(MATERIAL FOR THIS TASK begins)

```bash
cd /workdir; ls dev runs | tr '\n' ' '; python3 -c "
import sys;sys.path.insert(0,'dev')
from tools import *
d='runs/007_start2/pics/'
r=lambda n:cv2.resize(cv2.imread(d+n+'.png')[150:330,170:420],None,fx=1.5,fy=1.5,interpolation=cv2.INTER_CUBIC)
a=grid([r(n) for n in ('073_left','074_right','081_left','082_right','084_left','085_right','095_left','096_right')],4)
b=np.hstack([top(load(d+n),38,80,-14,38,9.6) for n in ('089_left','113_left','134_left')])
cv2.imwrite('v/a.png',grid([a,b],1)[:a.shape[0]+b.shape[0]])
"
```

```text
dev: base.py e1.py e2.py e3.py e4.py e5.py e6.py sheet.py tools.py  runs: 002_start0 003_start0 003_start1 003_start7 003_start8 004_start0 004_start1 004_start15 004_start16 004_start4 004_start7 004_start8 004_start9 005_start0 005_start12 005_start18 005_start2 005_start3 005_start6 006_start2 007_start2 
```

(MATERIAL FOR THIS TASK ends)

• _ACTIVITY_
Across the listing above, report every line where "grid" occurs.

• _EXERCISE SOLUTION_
a=grid([r(n) for n in ('073_left','074_right','081_left','082_right','084_left','085_right','095_left','096_right')],4)
cv2.imwrite('v/a.png',grid([a,b],1)[:a.shape[0]+b.shape[0]])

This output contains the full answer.